Two U.S. nonprofit healthcare organizations have separately confirmed data security breaches exposing sensitive patient and member information. Colorado Health Network Inc., an HIV/AIDS services provider, disclosed that an unauthorized third party accessed and exfiltrated files containing highly sensitive patient data, an incident the Cephalus ransomware group claimed in August 2025 with a boast of more than 900 GB stolen. Kentucky Mountain Health Alliance, a Hazard, Kentucky primary and specialty care nonprofit, also announced a breach. In both cases the organizations released only limited details about how the attacks occurred or how long intruders had access.
What Happened
Colorado Health Network confirmed that an unauthorized third party accessed its systems and removed files. The notification omitted both the date the breach was detected and how long the attackers maintained access, leaving a meaningful gap in the public timeline. The organization began mailing notification letters to affected individuals on June 18, 2026, and stated it has received no reports indicating the exposed data has been misused.
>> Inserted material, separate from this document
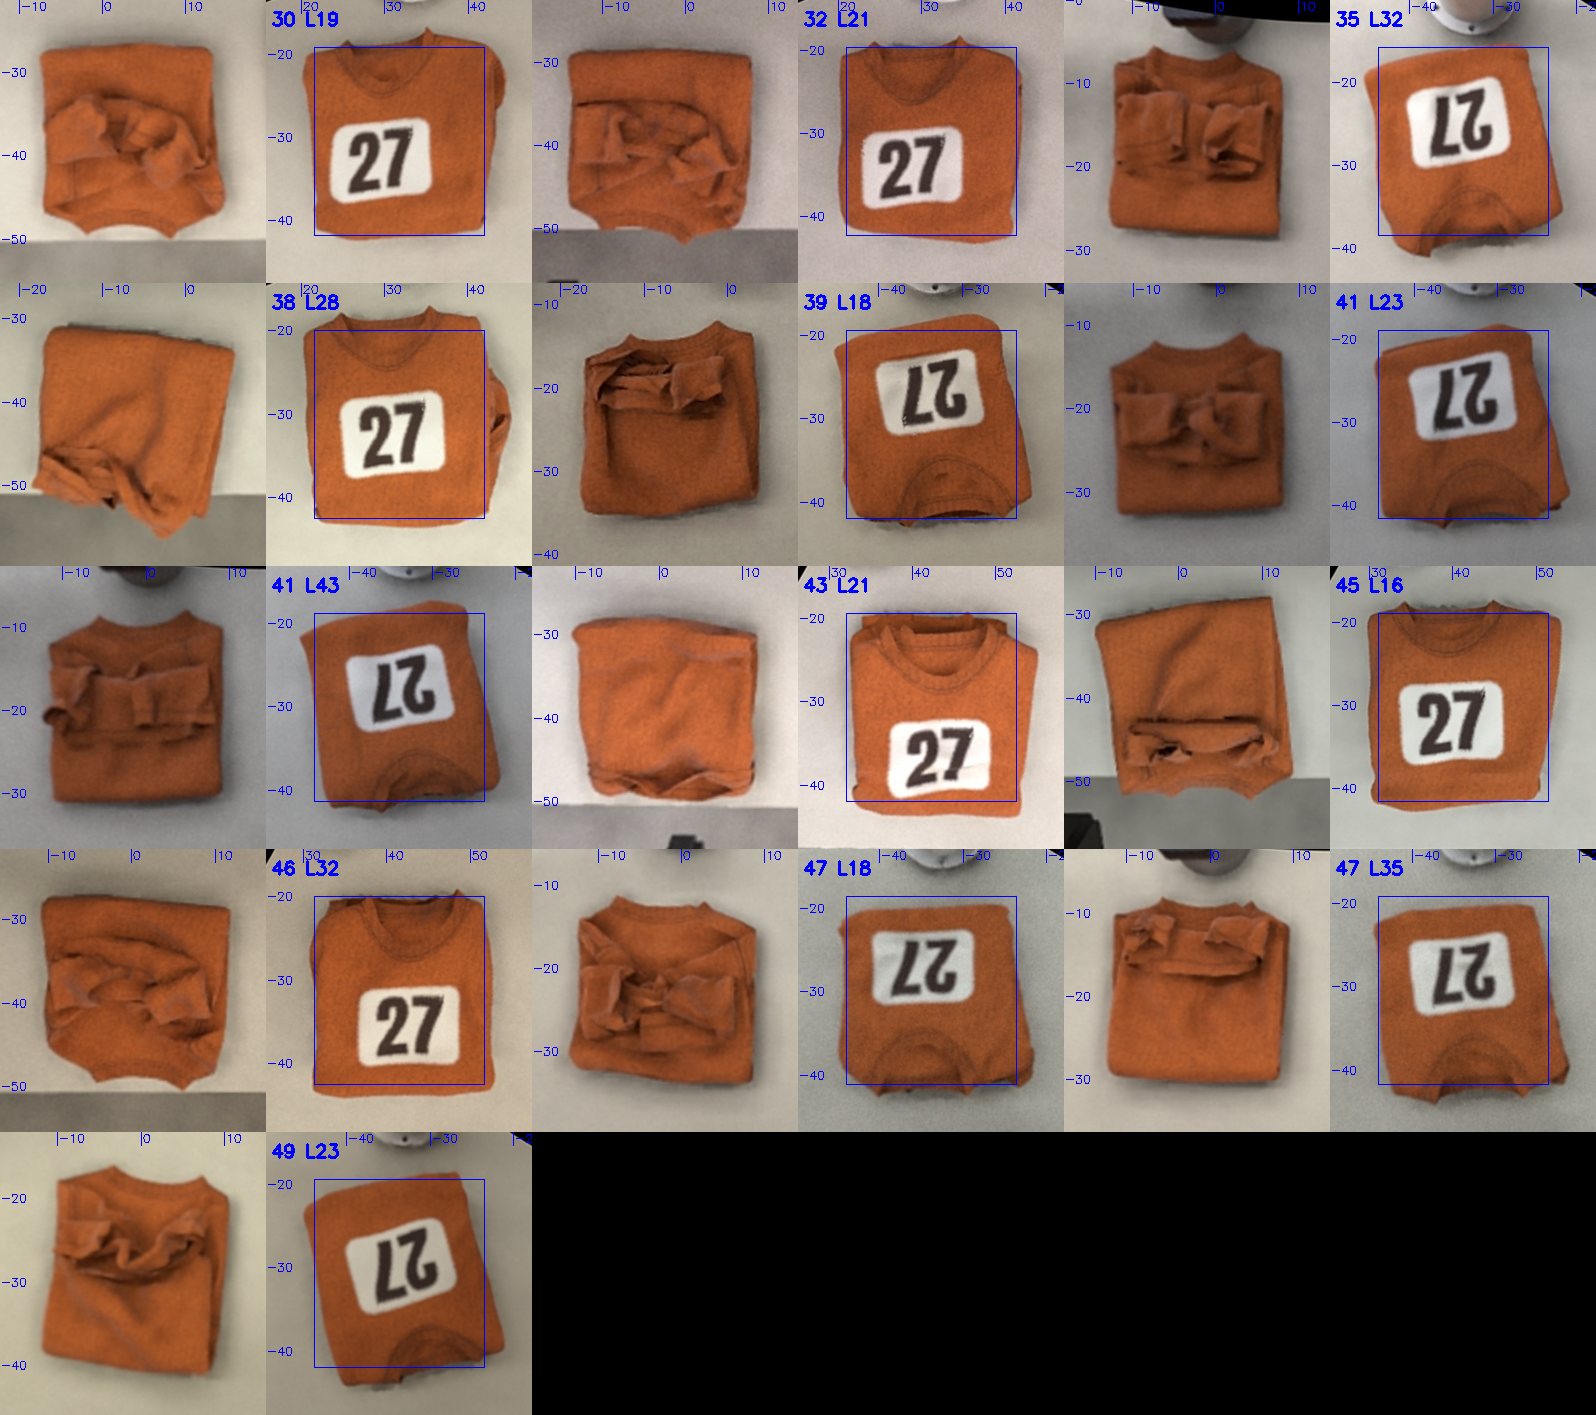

Evidence points to a ransomware attack by the Cephalus group, which posted a claim on its dark web leak site on August 28, 2025, asserting it had stolen more than 900 GB of data. That leak site is no longer reachable, so it is unclear whether the stolen data was ever published. Notably, while 257 Texas residents were reported affected to the Texas attorney general, and the Colorado-based footprint implies well over 500 victims, the incident does not yet appear on the HHS Office for Civil Rights breach portal.
Kentucky Mountain Health Alliance, a nonprofit delivering primary and specialty care in eastern Kentucky, separately announced a breach affecting patient or member data. Details remain sparse at the time of disclosure.
What Was Taken
The Colorado Health Network exposure is severe in both breadth and sensitivity. Reviewed files contained patient names combined with one or more of the following: Social Security numbers, driver's license or state identification numbers, passport numbers, financial account information, debit and credit card information, and health insurance details that may include Medicaid and Medicare information.
The medical data is especially damaging. It may include diagnoses, diagnosis codes, mental and physical condition information, prescription details, and provider or location data. Because Colorado Health Network serves individuals living with HIV/AIDS, the exposed diagnostic information carries elevated risk of stigma, discrimination, and targeted extortion. Cephalus claimed roughly 900 GB of exfiltrated data, a volume consistent with a full database and document store compromise.
Why It Matters
Healthcare records remain among the most valuable and reusable data on criminal markets because they bundle identity, financial, and medical attributes that cannot be reset like a password. For a population already vulnerable to discrimination, the leak of HIV/AIDS-related diagnoses raises the stakes beyond ordinary identity theft into coercion and privacy harm.
The reporting gaps also matter for defenders and regulators. An incident that plausibly affects more than 500 individuals yet is absent from the OCR breach portal signals either a delayed filing or an undercounted scope. The lag between Cephalus's August 2025 claim and the June 2026 notification underscores how long victims can remain exposed before disclosure, and how double-extortion ransomware crews exploit that window.
The Attack Technique
Specifics are limited, but the Colorado Health Network incident bears the hallmarks of a double-extortion ransomware operation: unauthorized network access, bulk file exfiltration, and a public claim on a dark web leak site to pressure payment. Cephalus's posting of a 900 GB haul indicates the actors prioritized data theft for leverage, regardless of whether systems were also encrypted. The takedown or unavailability of the leak site leaves the question of public exposure unresolved. Initial access vectors were not disclosed, but ransomware affiliates commonly rely on phishing, stolen or weak credentials, exposed remote access services, and unpatched internet-facing systems. The Kentucky Mountain Health Alliance attack technique has not been detailed.
What Organizations Should Do
- Enforce phishing-resistant multi-factor authentication on all remote access, VPN, email, and administrative accounts to close the most common ransomware entry points.
- Deploy and monitor for large outbound data transfers, since exfiltration of hundreds of gigabytes should trigger data loss prevention and egress alerts well before a leak-site claim.
- Segment networks and restrict access to systems holding regulated PHI, limiting how far an intruder can pivot after initial compromise.
- Maintain tested, offline backups and a rehearsed incident response plan that includes regulatory notification timelines under HIPAA and state breach laws.
- Patch and inventory internet-facing services promptly, and disable unused remote access pathways that affiliates routinely scan for.
- Affected individuals should monitor account statements, free credit reports, and explanation of benefits notices, and enroll in any offered credit monitoring and identity theft protection.